All Weather Portfolio
30 percent stocks
15 percent in seven- to 10-year Treasuries
40 percent in 20- to 25-year Treasuries
7.5 percent in gold
7.5 percent in commodities
The most obvious problem with this portfolio are the bonds: A back test of a 55 percent bond portfolio — after the world’s greatest bond bull market in history — reveals that this is a form-fitted asset allocation.
As investment analyst Ben Carlson showed, the current bond bull market skewed the returns of this portfolio by about 400 basis points a year. If we look at the 100-year history of this portfolio, the returns are much lower. That 9.7 percent return falls to 5.8 percent for the period from 1928 to 1983.
There is no reason to believe that the next 30 years will look anything like the past 30 years in the fixed-income markets. This portfolio is great if you have a time machine, but probably is terrible if you are investing for the next 30 years.
Note that this is a rookie mistake, one that most experienced financial professionals wouldn’t make. Having read Dalio for so many years, I can’t imagine that this is precisely what he said.

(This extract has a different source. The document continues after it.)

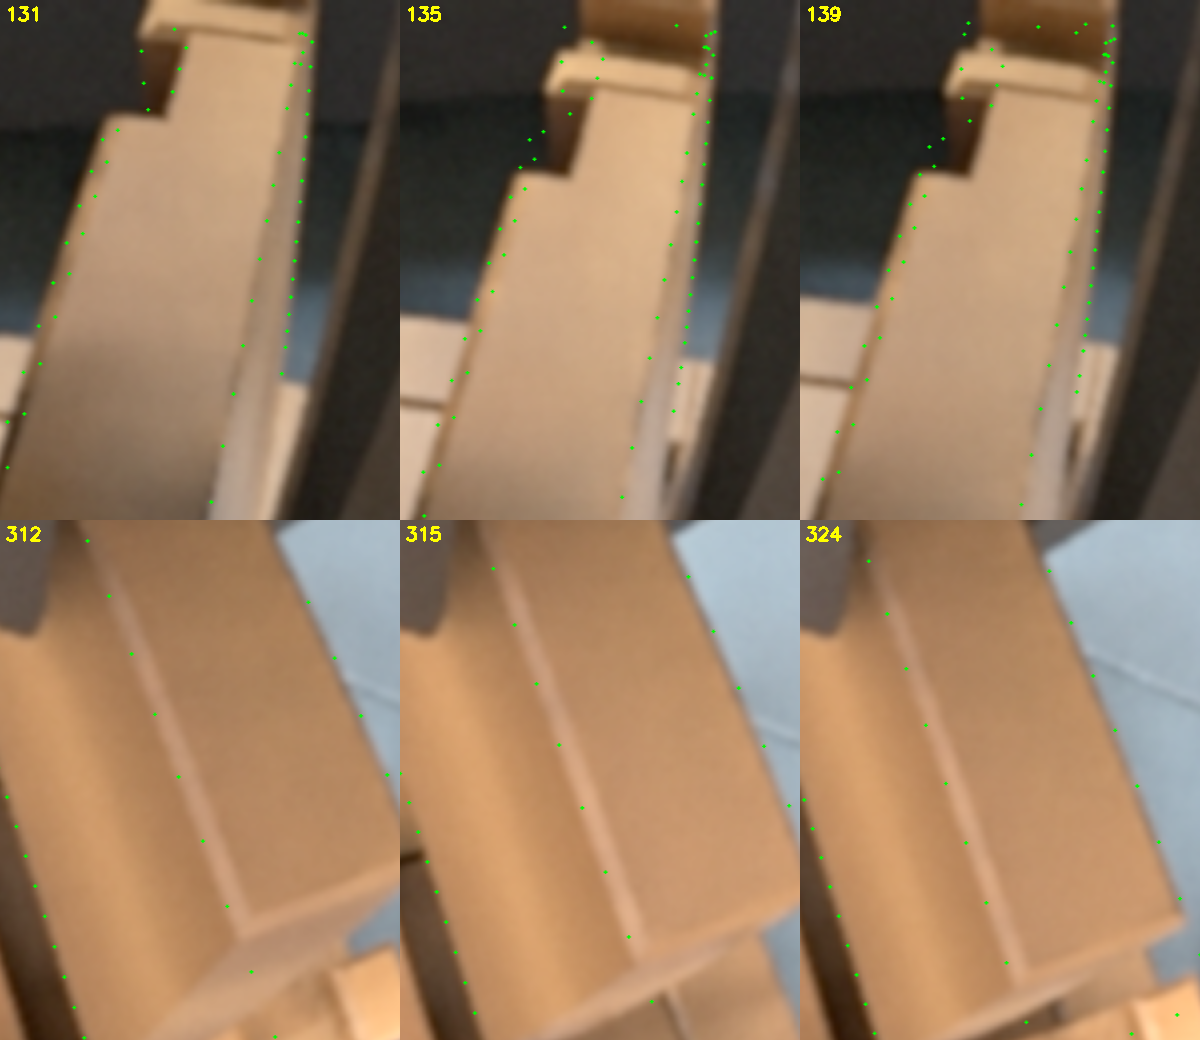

And I haven’t even discussed the gold and commodity holdings. Although gold has had a great run since 2001 — even after declining the past three years — it is effectively little changed since the early 1980s after adjusting for inflation. Historically, it is a drag on a long-term portfolio. If your goal is lower volatility, then a 15 percent slug of commodities offsets the impact of inflation on bonds. As financial adviser and blogger Cullen Roche has noted, historically, commodities have had a negative real rate of return; they act more as ballast than a productive generator of returns.
I give Robbins credit for this: He helped me make money. After a 57 percent market crash and barely a year after the lows were reached, the warnings by a self-help guru about dangers ahead seemed a lot like the proverbial “wall of worry” to me.
Trading against Robbins then was profitable. His money-losing advice to the public was awful. I expect the All Weather Portfolio to perform as poorly.